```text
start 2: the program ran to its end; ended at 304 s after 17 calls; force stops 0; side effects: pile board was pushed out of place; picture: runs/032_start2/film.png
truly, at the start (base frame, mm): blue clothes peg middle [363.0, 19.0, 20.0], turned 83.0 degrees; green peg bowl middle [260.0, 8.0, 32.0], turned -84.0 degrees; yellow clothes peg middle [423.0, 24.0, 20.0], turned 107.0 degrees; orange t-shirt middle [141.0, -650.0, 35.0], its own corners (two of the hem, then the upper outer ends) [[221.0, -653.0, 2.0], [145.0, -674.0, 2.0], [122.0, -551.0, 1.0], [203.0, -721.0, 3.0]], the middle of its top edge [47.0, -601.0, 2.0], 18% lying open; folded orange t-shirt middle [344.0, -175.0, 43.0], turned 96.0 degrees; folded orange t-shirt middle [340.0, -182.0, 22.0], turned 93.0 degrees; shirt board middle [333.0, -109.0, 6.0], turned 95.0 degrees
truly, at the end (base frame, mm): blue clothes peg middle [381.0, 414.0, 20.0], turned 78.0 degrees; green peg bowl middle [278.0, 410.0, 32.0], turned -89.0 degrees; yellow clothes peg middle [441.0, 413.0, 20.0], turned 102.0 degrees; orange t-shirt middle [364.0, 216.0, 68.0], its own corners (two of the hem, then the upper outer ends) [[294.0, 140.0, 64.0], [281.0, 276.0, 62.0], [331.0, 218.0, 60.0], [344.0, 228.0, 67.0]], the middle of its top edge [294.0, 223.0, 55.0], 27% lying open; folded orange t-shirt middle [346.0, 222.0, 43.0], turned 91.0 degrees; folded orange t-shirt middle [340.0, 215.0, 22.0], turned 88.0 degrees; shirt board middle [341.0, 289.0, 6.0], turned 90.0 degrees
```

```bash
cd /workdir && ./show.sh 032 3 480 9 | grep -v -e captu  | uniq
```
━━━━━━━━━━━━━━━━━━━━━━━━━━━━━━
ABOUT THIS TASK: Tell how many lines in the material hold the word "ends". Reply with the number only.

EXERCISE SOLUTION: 2